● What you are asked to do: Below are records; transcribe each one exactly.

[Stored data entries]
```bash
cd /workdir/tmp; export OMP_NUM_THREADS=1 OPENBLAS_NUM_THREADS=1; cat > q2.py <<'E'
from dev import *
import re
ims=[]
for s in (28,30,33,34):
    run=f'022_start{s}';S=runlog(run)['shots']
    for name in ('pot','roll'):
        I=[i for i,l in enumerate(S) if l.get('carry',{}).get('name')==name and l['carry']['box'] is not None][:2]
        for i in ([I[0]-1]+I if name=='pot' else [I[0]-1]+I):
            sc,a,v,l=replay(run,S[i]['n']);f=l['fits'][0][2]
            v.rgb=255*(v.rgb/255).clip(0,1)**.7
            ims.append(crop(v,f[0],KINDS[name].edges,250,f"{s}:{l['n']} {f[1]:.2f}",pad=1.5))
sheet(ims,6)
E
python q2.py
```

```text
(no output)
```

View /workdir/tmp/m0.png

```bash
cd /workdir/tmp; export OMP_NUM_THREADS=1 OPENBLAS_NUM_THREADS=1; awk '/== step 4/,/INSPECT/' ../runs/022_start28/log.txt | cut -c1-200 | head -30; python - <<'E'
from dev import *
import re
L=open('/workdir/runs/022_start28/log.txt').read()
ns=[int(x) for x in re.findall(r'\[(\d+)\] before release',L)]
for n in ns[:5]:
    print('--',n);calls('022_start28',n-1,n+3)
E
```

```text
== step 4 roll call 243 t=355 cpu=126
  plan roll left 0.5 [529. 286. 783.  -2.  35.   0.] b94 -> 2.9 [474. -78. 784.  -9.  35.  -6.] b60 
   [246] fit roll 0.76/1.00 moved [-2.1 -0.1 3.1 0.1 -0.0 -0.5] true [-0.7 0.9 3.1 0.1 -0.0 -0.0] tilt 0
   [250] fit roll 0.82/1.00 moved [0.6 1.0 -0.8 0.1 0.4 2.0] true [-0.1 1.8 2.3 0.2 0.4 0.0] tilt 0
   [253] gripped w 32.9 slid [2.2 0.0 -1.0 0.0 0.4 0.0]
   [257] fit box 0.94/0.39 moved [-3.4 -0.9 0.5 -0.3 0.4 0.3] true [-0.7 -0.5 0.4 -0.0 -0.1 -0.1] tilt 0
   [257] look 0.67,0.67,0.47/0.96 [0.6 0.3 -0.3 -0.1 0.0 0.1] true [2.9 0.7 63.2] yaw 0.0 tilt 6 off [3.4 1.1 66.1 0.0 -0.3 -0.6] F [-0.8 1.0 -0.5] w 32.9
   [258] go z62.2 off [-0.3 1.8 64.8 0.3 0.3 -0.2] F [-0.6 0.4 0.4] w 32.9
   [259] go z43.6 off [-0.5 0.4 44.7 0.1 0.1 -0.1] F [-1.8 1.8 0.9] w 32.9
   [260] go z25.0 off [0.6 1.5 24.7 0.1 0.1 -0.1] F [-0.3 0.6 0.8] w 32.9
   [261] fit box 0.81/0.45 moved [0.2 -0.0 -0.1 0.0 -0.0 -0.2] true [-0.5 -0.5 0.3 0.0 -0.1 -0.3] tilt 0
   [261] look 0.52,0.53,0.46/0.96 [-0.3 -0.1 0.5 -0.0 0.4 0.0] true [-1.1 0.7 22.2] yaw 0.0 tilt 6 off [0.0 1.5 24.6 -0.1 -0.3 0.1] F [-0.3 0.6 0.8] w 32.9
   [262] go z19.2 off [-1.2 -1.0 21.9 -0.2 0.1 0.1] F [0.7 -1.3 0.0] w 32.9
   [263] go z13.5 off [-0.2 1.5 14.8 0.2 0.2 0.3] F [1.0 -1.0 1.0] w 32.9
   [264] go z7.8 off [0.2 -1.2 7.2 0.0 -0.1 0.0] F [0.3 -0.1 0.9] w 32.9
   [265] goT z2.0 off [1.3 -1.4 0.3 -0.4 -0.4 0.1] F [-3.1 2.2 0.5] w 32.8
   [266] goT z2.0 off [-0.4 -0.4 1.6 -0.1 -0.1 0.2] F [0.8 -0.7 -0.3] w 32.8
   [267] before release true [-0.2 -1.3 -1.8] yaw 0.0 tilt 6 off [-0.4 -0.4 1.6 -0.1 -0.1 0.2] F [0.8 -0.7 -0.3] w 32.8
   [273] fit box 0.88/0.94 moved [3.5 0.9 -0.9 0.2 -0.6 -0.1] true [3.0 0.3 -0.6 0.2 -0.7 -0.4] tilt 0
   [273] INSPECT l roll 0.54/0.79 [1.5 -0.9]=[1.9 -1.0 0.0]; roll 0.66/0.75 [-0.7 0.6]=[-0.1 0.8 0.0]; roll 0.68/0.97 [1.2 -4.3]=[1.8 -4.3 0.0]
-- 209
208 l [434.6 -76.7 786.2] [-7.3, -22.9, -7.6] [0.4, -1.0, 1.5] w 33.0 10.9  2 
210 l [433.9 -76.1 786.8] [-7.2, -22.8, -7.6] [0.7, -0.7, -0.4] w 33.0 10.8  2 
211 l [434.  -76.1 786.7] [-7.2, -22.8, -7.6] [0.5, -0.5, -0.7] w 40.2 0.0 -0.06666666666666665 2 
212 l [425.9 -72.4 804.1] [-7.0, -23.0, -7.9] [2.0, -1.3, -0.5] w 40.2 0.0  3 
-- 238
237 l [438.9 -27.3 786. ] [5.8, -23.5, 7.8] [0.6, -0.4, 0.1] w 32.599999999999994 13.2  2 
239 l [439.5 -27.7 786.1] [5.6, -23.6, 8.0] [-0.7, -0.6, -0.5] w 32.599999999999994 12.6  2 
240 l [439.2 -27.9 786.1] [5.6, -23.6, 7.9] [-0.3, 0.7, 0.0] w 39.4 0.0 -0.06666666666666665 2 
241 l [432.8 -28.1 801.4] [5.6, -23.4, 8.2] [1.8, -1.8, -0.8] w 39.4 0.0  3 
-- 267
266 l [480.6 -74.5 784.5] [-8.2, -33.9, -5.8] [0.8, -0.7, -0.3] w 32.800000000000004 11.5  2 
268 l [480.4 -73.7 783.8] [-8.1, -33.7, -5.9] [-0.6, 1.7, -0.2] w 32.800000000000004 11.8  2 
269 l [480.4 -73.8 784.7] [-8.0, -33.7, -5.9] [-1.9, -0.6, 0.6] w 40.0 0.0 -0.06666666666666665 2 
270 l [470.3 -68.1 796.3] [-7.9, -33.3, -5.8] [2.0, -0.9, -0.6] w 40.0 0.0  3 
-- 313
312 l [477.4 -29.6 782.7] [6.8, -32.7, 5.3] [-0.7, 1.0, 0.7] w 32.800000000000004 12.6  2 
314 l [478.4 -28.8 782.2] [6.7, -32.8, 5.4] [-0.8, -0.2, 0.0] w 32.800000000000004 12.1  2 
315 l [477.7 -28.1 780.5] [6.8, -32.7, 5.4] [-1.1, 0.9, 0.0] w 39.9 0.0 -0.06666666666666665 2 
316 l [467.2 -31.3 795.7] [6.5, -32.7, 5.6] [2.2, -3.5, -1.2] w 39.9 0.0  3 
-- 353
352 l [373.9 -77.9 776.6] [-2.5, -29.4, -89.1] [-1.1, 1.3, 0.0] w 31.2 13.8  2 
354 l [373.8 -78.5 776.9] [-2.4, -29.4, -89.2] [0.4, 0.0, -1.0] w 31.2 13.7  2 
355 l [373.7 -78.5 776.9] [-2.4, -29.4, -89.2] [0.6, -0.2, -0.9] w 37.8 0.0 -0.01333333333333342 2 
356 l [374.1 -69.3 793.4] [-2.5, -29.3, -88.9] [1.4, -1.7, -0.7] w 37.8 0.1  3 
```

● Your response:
```bash
cd /workdir/tmp; export OMP_NUM_THREADS=1 OPENBLAS_NUM_THREADS=1; cat > q2.py <<'E'
from dev import *
import re
ims=[]
for s in (28,30,33,34):
    run=f'022_start{s}';S=runlog(run)['shots']
    for name in ('pot','roll'):
        I=[i for i,l in enumerate(S) if l.get('carry',{}).get('name')==name and l['carry']['box'] is not None][:2]
        for i in ([I[0]-1]+I if name=='pot' else [I[0]-1]+I):
            sc,a,v,l=replay(run,S[i]['n']);f=l['fits'][0][2]
            v.rgb=255*(v.rgb/255).clip(0,1)**.7
            ims.append(crop(v,f[0],KINDS[name].edges,250,f"{s}:{l['n']} {f[1]:.2f}",pad=1.5))
sheet(ims,6)
E
python q2.py
```

```text
(no output)
```

View /workdir/tmp/m0.png

```bash
cd /workdir/tmp; export OMP_NUM_THREADS=1 OPENBLAS_NUM_THREADS=1; awk '/== step 4/,/INSPECT/' ../runs/022_start28/log.txt | cut -c1-200 | head -30; python - <<'E'
from dev import *
import re
L=open('/workdir/runs/022_start28/log.txt').read()
ns=[int(x) for x in re.findall(r'\[(\d+)\] before release',L)]
for n in ns[:5]:
    print('--',n);calls('022_start28',n-1,n+3)
E
```

```text
== step 4 roll call 243 t=355 cpu=126
  plan roll left 0.5 [529. 286. 783.  -2.  35.   0.] b94 -> 2.9 [474. -78. 784.  -9.  35.  -6.] b60 
   [246] fit roll 0.76/1.00 moved [-2.1 -0.1 3.1 0.1 -0.0 -0.5] true [-0.7 0.9 3.1 0.1 -0.0 -0.0] tilt 0
   [250] fit roll 0.82/1.00 moved [0.6 1.0 -0.8 0.1 0.4 2.0] true [-0.1 1.8 2.3 0.2 0.4 0.0] tilt 0
   [253] gripped w 32.9 slid [2.2 0.0 -1.0 0.0 0.4 0.0]
   [257] fit box 0.94/0.39 moved [-3.4 -0.9 0.5 -0.3 0.4 0.3] true [-0.7 -0.5 0.4 -0.0 -0.1 -0.1] tilt 0
   [257] look 0.67,0.67,0.47/0.96 [0.6 0.3 -0.3 -0.1 0.0 0.1] true [2.9 0.7 63.2] yaw 0.0 tilt 6 off [3.4 1.1 66.1 0.0 -0.3 -0.6] F [-0.8 1.0 -0.5] w 32.9
   [258] go z62.2 off [-0.3 1.8 64.8 0.3 0.3 -0.2] F [-0.6 0.4 0.4] w 32.9
   [259] go z43.6 off [-0.5 0.4 44.7 0.1 0.1 -0.1] F [-1.8 1.8 0.9] w 32.9
   [260] go z25.0 off [0.6 1.5 24.7 0.1 0.1 -0.1] F [-0.3 0.6 0.8] w 32.9
   [261] fit box 0.81/0.45 moved [0.2 -0.0 -0.1 0.0 -0.0 -0.2] true [-0.5 -0.5 0.3 0.0 -0.1 -0.3] tilt 0
   [261] look 0.52,0.53,0.46/0.96 [-0.3 -0.1 0.5 -0.0 0.4 0.0] true [-1.1 0.7 22.2] yaw 0.0 tilt 6 off [0.0 1.5 24.6 -0.1 -0.3 0.1] F [-0.3 0.6 0.8] w 32.9
   [262] go z19.2 off [-1.2 -1.0 21.9 -0.2 0.1 0.1] F [0.7 -1.3 0.0] w 32.9
   [263] go z13.5 off [-0.2 1.5 14.8 0.2 0.2 0.3] F [1.0 -1.0 1.0] w 32.9
   [264] go z7.8 off [0.2 -1.2 7.2 0.0 -0.1 0.0] F [0.3 -0.1 0.9] w 32.9
   [265] goT z2.0 off [1.3 -1.4 0.3 -0.4 -0.4 0.1] F [-3.1 2.2 0.5] w 32.8
   [266] goT z2.0 off [-0.4 -0.4 1.6 -0.1 -0.1 0.2] F [0.8 -0.7 -0.3] w 32.8
   [267] before release true [-0.2 -1.3 -1.8] yaw 0.0 tilt 6 off [-0.4 -0.4 1.6 -0.1 -0.1 0.2] F [0.8 -0.7 -0.3] w 32.8
   [273] fit box 0.88/0.94 moved [3.5 0.9 -0.9 0.2 -0.6 -0.1] true [3.0 0.3 -0.6 0.2 -0.7 -0.4] tilt 0
   [273] INSPECT l roll 0.54/0.79 [1.5 -0.9]=[1.9 -1.0 0.0]; roll 0.66/0.75 [-0.7 0.6]=[-0.1 0.8 0.0]; roll 0.68/0.97 [1.2 -4.3]=[1.8 -4.3 0.0]
-- 209
208 l [434.6 -76.7 786.2] [-7.3, -22.9, -7.6] [0.4, -1.0, 1.5] w 33.0 10.9  2 
210 l [433.9 -76.1 786.8] [-7.2, -22.8, -7.6] [0.7, -0.7, -0.4] w 33.0 10.8  2 
211 l [434.  -76.1 786.7] [-7.2, -22.8, -7.6] [0.5, -0.5, -0.7] w 40.2 0.0 -0.06666666666666665 2 
212 l [425.9 -72.4 804.1] [-7.0, -23.0, -7.9] [2.0, -1.3, -0.5] w 40.2 0.0  3 
-- 238
237 l [438.9 -27.3 786. ] [5.8, -23.5, 7.8] [0.6, -0.4, 0.1] w 32.599999999999994 13.2  2 
239 l [439.5 -27.7 786.1] [5.6, -23.6, 8.0] [-0.7, -0.6, -0.5] w 32.599999999999994 12.6  2 
240 l [439.2 -27.9 786.1] [5.6, -23.6, 7.9] [-0.3, 0.7, 0.0] w 39.4 0.0 -0.06666666666666665 2 
241 l [432.8 -28.1 801.4] [5.6, -23.4, 8.2] [1.8, -1.8, -0.8] w 39.4 0.0  3 
-- 267
266 l [480.6 -74.5 784.5] [-8.2, -33.9, -5.8] [0.8, -0.7, -0.3] w 32.800000000000004 11.5  2 
268 l [480.4 -73.7 783.8] [-8.1, -33.7, -5.9] [-0.6, 1.7, -0.2] w 32.800000000000004 11.8  2 
269 l [480.4 -73.8 784.7] [-8.0, -33.7, -5.9] [-1.9, -0.6, 0.6] w 40.0 0.0 -0.06666666666666665 2 
270 l [470.3 -68.1 796.3] [-7.9, -33.3, -5.8] [2.0, -0.9, -0.6] w 40.0 0.0  3 
-- 313
312 l [477.4 -29.6 782.7] [6.8, -32.7, 5.3] [-0.7, 1.0, 0.7] w 32.800000000000004 12.6  2 
314 l [478.4 -28.8 782.2] [6.7, -32.8, 5.4] [-0.8, -0.2, 0.0] w 32.800000000000004 12.1  2 
315 l [477.7 -28.1 780.5] [6.8, -32.7, 5.4] [-1.1, 0.9, 0.0] w 39.9 0.0 -0.06666666666666665 2 
316 l [467.2 -31.3 795.7] [6.5, -32.7, 5.6] [2.2, -3.5, -1.2] w 39.9 0.0  3 
-- 353
352 l [373.9 -77.9 776.6] [-2.5, -29.4, -89.1] [-1.1, 1.3, 0.0] w 31.2 13.8  2 
354 l [373.8 -78.5 776.9] [-2.4, -29.4, -89.2] [0.4, 0.0, -1.0] w 31.2 13.7  2 
355 l [373.7 -78.5 776.9] [-2.4, -29.4, -89.2] [0.6, -0.2, -0.9] w 37.8 0.0 -0.01333333333333342 2 
356 l [374.1 -69.3 793.4] [-2.5, -29.3, -88.9] [1.4, -1.7, -0.7] w 37.8 0.1  3 
```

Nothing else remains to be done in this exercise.